さとりとは、自我がひとつずつ外れていった最後の在り方

自我はひとりの心の中にいくつもある。
少女漫画を参考に例を挙げると、

  • 恋をしたい
  • 憧れの先輩とつき合いたい
  • 嫌われたらどうしよう
  • 憧れの先輩に彼女がいたら、私なんてかなわない
  • 友だちに彼氏がいてうらやましい
  • 同級生の男子が好意を寄せてきていてウザい
  • 憧れの先輩、今、何してるんだろう
  • 憧れの先輩の姿を見ていてうっとりする

などいくらでも考えることができる。
これらの感情はすべて異性への感情や恋心、女心に関するものだが、それぞれがひとつの自我である。

同じ自我でも、なぜその自我をもっているかの理由は、人によって全然ちがう。それが原因で些細な悩みの解決を厄介にする。人生相談や自己啓発の解決方法が、誰かには効果があっても、自分には効果がないという現象が起きるのだ。

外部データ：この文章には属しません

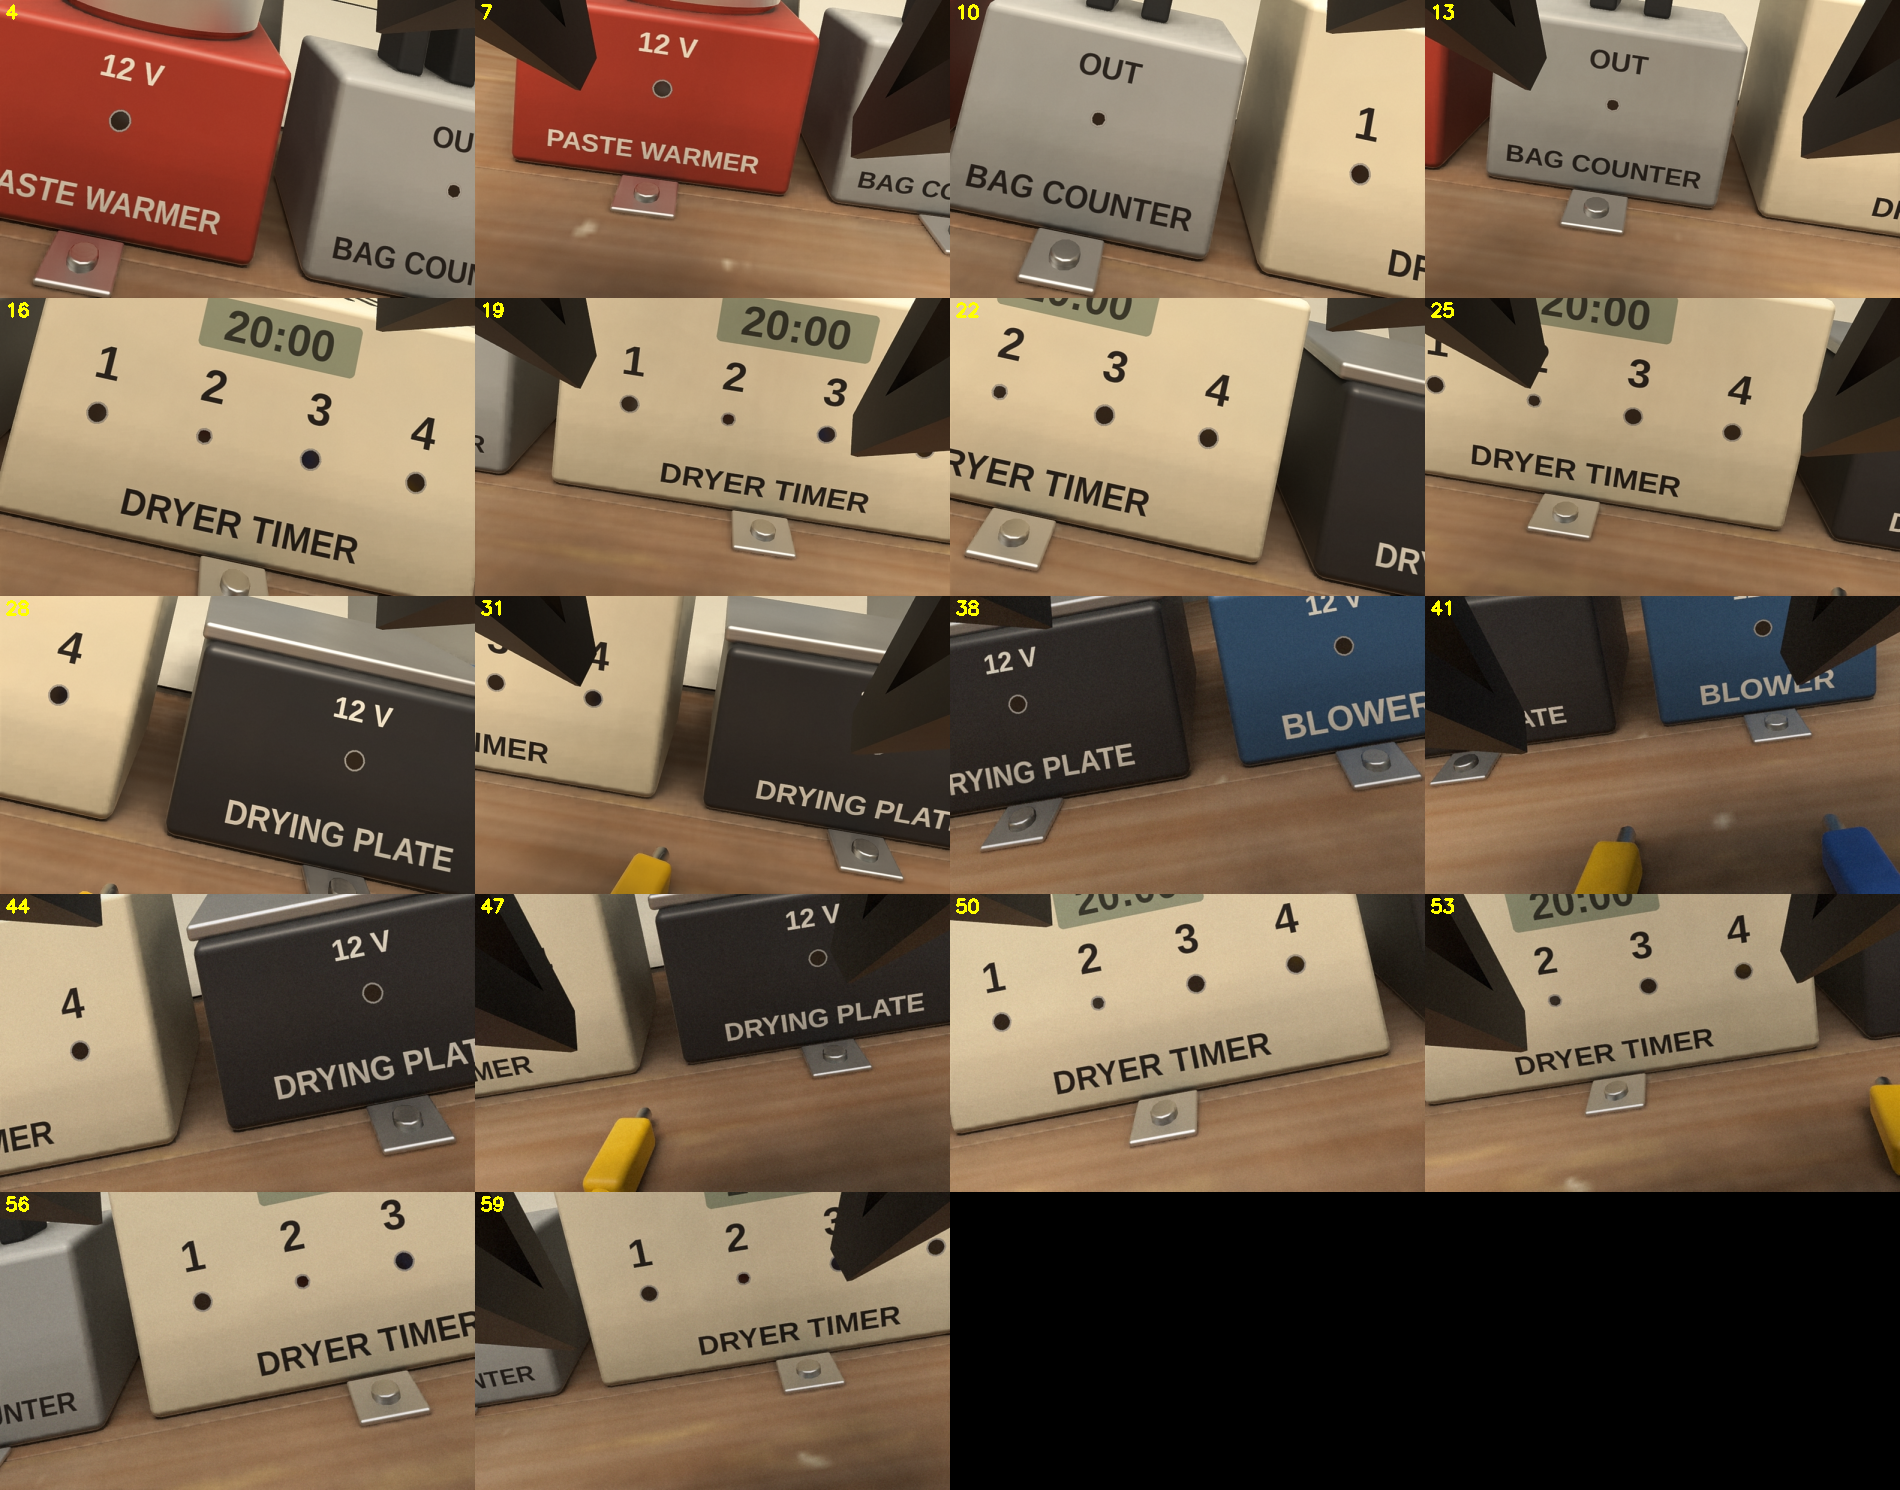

さとり・非二元では、現実は幻と考える。現実の外側にある「プレゼンス」「純粋意識」「空」「虚空」の世界から観照することで、幻の現実は現れるという。ひとつしかないプレゼンスから作られた幻想現実には、さまざまな人間が同時存在するが、そのすべての人間の共通のプレゼンスが、そのひとつしかないプレゼンスである。

幻想現実の中で、人間は出会い、ひとつの現象を体験する。たとえば「片思い」という現象では、「片思いする側/片思いされる側」でワンセットである。恋が実るなら「先輩に告白し恋が成就する側/後輩から告白され恋が始まる側」でワンセットである。

この「ワンセットの現象」では、複数の人間がかかわることになるが、その複数の人間の自我が連動することによって、その現象は起こる。いいことも悪いことも、この自我の連動が原因であり、この幻想現実は人間の自我の相関によって成り立っている。幻想現実は自我が絡み合ったものといっていい。

そのため、「運命がある」「占いは当たる」「予言・予知が当たる」という自我をもっていると、自我の連動が起こり、運命的な出来事が起きたり、運命的な人に出会ったりして、そのとおりの幻想現実になるが、「運命がある」「占いが当たる」「予言・予知が当たる」という自我をもっていない人には、運命的な出来事が起こらず、占い・予言・予知が当たる確率は偶然の確率と同じになる。

さとると、自我がなくなるため、自我の連動は起きなくなる。
そのほか、ヨーガでは師匠が必要な理由として、仏教では仏縁と説明されるが、人の自我を消せるようになる。これは「恩寵」「グレイス」「アヌグラハ」「ブレッシング」「アシュルバード」などと呼ばれる。
自我の相関によって作られた幻想現実の中で、自我をなくしさとると、幻想現実の影響を受けないために、自我の相関をほどくことができる。